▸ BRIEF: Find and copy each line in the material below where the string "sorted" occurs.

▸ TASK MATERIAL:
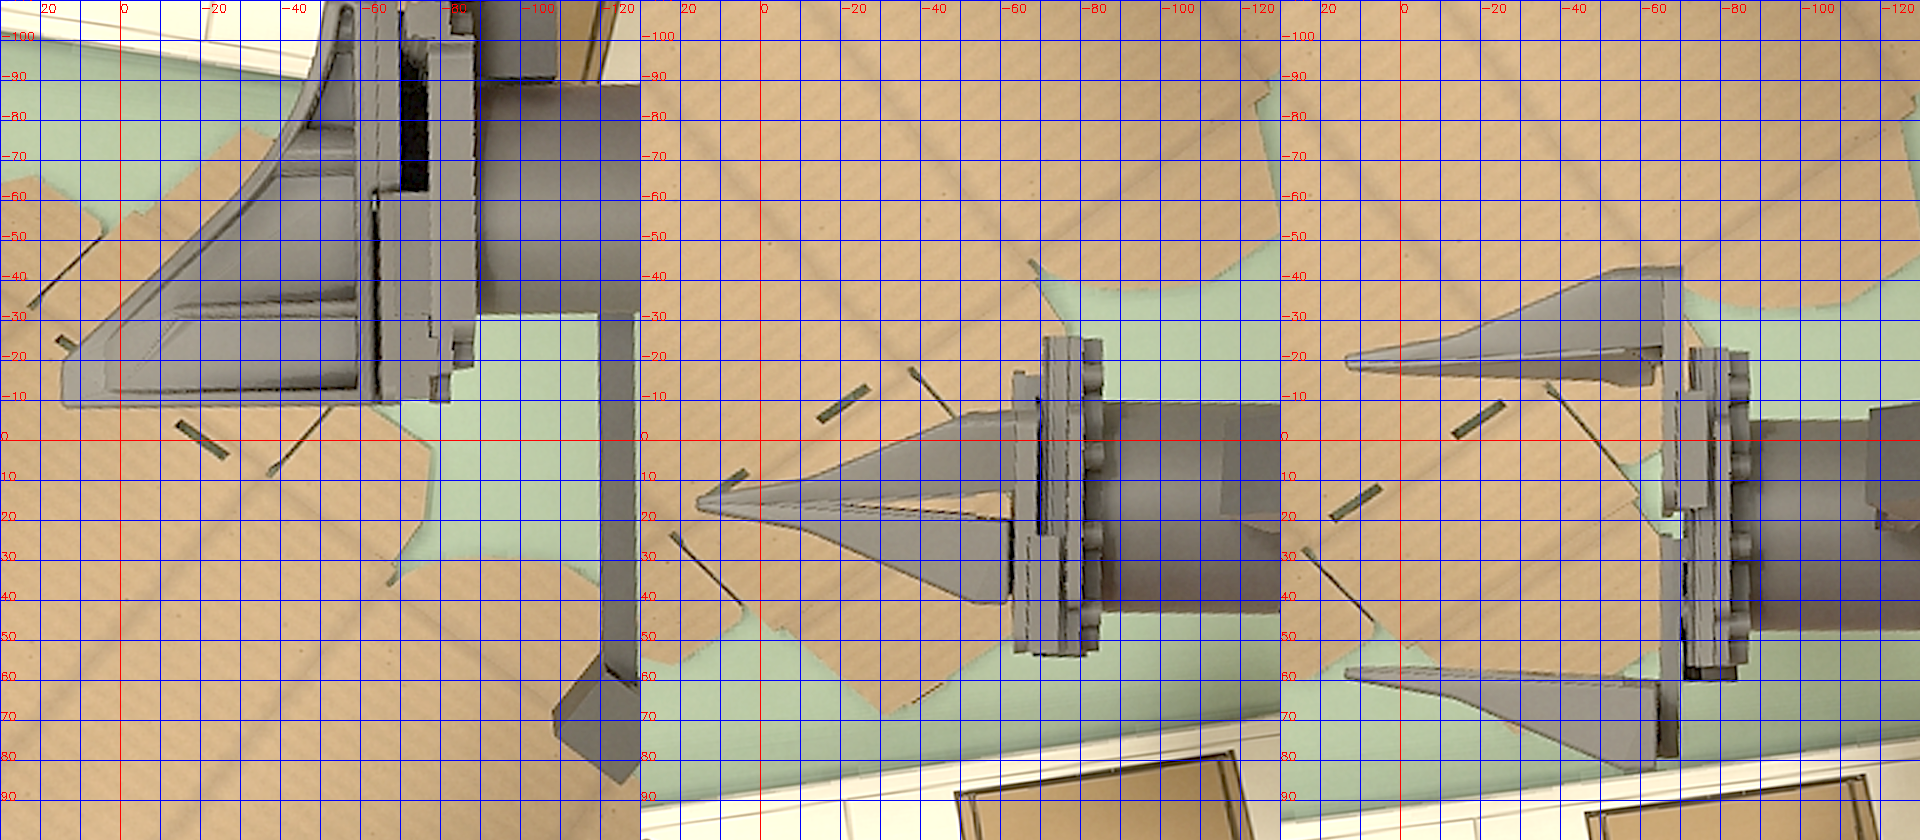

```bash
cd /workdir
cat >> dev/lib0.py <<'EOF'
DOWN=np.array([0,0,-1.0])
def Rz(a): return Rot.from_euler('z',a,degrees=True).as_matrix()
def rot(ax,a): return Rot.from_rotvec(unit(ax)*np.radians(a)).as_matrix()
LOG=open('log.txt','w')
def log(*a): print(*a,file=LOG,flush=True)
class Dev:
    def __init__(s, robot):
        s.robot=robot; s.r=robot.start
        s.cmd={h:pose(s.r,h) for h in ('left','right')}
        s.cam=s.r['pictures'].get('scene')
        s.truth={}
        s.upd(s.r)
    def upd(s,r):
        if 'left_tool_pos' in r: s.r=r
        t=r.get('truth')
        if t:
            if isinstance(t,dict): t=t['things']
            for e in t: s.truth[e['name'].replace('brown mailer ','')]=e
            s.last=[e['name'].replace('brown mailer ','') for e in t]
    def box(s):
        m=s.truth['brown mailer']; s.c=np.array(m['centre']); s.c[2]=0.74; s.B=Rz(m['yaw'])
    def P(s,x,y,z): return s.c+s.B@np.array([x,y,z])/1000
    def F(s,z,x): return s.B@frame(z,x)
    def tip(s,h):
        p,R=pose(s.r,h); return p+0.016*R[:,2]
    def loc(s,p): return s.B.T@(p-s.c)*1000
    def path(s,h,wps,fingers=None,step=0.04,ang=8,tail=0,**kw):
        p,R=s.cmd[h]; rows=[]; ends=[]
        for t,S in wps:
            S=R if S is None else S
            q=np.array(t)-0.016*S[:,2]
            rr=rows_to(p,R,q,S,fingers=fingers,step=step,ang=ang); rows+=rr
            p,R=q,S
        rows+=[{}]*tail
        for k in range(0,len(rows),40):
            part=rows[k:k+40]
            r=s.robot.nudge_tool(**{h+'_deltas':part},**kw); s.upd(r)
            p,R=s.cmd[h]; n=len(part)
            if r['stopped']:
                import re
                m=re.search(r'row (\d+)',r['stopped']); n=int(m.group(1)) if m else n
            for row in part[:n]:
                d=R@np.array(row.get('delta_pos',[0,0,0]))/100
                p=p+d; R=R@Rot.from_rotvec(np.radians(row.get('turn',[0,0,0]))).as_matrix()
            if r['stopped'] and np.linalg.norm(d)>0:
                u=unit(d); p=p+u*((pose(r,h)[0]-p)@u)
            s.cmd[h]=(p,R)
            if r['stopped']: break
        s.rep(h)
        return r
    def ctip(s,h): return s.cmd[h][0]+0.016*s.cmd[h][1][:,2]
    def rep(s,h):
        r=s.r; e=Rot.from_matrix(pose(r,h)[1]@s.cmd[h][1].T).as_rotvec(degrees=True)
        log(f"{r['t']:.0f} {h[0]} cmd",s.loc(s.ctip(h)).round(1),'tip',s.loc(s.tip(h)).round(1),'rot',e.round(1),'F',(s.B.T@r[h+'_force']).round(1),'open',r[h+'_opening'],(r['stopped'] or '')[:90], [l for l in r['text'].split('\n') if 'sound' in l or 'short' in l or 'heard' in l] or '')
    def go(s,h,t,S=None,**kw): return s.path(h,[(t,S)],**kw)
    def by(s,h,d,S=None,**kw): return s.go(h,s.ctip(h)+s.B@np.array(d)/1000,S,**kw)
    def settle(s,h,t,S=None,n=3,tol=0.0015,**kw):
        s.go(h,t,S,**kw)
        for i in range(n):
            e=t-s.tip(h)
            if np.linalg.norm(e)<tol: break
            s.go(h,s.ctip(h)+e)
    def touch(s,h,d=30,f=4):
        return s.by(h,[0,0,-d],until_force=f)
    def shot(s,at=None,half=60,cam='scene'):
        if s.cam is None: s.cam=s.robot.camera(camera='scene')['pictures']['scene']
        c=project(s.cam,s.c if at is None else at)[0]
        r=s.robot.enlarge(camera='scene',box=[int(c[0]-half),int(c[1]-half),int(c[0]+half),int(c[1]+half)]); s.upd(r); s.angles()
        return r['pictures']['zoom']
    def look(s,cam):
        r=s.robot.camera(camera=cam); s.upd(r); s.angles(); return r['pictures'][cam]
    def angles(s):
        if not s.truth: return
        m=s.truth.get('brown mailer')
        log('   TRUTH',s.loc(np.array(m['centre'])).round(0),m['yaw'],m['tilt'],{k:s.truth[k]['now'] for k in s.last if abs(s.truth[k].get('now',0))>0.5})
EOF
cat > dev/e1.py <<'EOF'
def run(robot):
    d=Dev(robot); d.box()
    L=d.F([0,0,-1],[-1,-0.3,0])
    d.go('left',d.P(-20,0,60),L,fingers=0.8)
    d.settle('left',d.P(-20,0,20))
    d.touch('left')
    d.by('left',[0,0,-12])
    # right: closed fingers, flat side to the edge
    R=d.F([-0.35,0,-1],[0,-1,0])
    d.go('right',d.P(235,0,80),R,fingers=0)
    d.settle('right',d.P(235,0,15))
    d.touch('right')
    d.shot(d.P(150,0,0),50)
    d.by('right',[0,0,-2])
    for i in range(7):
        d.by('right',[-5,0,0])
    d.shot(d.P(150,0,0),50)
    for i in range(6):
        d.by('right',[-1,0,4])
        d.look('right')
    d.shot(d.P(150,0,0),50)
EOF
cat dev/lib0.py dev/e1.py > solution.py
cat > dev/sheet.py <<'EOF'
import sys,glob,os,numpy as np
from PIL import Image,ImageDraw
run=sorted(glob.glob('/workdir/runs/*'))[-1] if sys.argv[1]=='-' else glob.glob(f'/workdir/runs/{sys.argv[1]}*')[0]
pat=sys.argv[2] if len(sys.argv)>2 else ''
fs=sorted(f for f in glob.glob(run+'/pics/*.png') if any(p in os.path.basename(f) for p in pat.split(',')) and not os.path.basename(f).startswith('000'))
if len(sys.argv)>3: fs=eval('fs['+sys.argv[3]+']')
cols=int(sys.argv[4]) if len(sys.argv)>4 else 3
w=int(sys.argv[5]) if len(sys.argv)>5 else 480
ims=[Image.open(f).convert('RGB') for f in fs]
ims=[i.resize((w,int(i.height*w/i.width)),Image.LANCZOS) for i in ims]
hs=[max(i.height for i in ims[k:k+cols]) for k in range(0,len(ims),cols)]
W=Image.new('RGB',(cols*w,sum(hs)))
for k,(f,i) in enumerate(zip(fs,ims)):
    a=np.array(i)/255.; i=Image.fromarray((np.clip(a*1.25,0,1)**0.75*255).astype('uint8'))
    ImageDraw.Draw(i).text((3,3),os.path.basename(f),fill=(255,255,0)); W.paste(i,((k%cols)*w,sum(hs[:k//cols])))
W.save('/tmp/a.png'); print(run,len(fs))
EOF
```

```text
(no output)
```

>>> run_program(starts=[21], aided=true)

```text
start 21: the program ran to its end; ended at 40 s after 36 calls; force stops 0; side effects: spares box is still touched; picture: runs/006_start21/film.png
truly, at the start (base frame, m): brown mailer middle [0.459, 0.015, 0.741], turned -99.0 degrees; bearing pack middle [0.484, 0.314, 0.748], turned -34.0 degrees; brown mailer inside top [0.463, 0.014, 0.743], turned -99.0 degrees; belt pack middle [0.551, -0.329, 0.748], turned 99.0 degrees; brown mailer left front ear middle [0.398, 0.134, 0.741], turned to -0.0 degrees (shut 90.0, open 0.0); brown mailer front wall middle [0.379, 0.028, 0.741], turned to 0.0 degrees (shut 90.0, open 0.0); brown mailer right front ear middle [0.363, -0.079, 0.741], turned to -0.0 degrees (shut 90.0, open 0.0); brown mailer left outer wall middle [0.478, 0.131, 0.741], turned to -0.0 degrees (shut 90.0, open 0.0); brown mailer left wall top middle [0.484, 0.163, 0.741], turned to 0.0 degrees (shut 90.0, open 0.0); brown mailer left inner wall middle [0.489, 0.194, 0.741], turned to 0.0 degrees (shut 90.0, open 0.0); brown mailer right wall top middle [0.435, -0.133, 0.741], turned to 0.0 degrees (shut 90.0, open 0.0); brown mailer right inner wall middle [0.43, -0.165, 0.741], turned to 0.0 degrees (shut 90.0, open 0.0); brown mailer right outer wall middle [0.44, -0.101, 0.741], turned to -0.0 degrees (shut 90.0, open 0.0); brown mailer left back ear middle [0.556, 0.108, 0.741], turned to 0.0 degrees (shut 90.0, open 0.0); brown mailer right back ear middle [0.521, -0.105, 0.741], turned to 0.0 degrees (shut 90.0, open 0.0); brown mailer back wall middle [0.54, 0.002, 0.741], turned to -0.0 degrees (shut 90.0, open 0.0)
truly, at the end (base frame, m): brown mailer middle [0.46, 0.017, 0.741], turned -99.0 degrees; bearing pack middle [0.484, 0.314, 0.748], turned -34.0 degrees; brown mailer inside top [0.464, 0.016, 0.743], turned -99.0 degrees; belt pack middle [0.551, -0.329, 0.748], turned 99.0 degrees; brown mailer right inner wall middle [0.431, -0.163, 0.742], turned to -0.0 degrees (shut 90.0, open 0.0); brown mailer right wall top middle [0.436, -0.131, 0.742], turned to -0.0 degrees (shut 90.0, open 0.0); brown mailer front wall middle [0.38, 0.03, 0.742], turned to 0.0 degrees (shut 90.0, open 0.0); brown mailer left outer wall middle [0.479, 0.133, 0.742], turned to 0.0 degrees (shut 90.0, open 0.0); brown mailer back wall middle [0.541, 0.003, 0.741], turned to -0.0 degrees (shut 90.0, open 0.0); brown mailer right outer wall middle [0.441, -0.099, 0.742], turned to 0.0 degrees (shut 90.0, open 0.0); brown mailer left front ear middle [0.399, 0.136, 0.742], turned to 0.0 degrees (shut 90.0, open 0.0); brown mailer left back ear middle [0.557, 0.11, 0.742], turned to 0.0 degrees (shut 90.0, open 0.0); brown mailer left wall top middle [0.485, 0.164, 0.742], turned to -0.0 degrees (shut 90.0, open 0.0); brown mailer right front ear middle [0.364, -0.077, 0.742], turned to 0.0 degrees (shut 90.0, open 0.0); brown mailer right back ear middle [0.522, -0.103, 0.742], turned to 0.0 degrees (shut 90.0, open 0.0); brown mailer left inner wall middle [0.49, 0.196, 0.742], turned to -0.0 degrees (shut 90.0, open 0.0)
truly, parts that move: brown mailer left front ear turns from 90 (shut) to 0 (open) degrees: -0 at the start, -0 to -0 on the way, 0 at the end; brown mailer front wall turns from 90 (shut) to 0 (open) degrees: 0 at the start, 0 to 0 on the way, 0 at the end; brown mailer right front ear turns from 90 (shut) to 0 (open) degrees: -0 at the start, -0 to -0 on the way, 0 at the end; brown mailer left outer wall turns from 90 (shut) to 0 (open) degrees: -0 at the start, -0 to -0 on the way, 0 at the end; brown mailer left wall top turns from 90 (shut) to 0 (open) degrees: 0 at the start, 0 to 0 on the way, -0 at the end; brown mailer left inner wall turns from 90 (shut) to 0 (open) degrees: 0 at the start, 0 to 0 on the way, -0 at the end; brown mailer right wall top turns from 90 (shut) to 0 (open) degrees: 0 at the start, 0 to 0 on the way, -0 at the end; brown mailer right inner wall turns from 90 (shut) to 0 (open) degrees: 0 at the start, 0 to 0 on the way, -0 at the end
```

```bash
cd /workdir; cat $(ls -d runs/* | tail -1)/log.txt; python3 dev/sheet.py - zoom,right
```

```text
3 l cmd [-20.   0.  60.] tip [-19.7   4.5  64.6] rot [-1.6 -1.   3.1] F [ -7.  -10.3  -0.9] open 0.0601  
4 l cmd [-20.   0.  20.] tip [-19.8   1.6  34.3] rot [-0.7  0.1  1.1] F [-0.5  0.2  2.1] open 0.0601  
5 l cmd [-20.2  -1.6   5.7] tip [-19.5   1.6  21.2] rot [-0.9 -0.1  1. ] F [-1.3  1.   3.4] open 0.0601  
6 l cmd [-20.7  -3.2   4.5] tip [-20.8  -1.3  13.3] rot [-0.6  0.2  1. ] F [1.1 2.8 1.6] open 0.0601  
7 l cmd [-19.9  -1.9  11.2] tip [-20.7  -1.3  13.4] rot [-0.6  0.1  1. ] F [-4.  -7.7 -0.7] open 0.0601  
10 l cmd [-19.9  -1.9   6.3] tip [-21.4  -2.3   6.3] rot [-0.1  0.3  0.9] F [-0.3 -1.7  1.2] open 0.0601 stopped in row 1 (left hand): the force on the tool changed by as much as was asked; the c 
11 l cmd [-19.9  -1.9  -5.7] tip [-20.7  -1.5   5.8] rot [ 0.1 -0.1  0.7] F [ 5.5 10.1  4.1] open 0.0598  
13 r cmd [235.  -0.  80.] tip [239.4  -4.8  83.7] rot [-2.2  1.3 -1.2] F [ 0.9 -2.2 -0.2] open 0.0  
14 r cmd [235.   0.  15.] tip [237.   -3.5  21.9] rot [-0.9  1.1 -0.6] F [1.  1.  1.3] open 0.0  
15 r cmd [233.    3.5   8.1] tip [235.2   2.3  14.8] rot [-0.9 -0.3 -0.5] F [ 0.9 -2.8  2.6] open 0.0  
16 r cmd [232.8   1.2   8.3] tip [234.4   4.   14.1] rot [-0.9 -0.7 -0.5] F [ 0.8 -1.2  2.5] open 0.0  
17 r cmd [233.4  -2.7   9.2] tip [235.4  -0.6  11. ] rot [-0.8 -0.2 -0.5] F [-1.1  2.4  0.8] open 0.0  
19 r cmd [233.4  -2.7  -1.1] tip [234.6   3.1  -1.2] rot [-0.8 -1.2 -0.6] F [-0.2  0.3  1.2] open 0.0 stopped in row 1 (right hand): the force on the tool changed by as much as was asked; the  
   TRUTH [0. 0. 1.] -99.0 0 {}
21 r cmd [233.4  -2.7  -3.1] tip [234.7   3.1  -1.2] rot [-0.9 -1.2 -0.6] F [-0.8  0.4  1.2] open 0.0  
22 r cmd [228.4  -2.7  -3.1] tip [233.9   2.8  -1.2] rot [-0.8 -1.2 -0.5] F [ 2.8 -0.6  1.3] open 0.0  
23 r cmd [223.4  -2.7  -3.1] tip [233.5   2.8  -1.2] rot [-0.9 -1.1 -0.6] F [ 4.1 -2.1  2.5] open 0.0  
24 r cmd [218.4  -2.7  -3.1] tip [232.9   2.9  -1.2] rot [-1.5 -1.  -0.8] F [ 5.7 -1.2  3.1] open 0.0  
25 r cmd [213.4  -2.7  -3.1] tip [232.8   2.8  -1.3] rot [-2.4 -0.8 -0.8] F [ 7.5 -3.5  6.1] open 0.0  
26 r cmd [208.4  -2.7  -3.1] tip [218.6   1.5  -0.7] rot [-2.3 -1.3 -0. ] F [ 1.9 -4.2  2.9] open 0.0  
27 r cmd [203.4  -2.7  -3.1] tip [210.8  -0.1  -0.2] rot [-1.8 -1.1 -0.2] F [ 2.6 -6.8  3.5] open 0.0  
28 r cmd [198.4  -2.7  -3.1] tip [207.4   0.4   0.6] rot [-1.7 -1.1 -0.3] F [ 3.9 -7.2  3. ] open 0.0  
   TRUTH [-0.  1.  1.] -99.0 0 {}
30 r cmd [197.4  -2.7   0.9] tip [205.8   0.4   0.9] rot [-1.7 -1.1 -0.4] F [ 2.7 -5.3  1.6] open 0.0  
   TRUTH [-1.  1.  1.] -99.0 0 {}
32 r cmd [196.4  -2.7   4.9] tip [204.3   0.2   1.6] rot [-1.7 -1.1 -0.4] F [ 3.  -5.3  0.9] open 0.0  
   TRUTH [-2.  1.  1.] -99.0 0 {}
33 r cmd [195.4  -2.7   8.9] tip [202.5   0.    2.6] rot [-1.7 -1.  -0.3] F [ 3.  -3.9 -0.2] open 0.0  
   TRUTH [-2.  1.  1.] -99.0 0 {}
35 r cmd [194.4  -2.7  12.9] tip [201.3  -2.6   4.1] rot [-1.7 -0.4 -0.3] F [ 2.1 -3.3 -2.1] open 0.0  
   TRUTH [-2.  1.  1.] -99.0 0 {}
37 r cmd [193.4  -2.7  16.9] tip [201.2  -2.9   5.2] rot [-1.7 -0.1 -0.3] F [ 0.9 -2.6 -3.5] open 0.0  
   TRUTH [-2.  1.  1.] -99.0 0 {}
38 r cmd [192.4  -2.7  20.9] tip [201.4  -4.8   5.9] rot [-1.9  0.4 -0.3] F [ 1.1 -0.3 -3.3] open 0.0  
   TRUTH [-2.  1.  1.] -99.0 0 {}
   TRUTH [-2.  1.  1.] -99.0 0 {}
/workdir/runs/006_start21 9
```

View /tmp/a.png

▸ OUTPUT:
run=sorted(glob.glob('/workdir/runs/*'))[-1] if sys.argv[1]=='-' else glob.glob(f'/workdir/runs/{sys.argv[1]}*')[0]
fs=sorted(f for f in glob.glob(run+'/pics/*.png') if any(p in os.path.basename(f) for p in pat.split(',')) and not os.path.basename(f).startswith('000'))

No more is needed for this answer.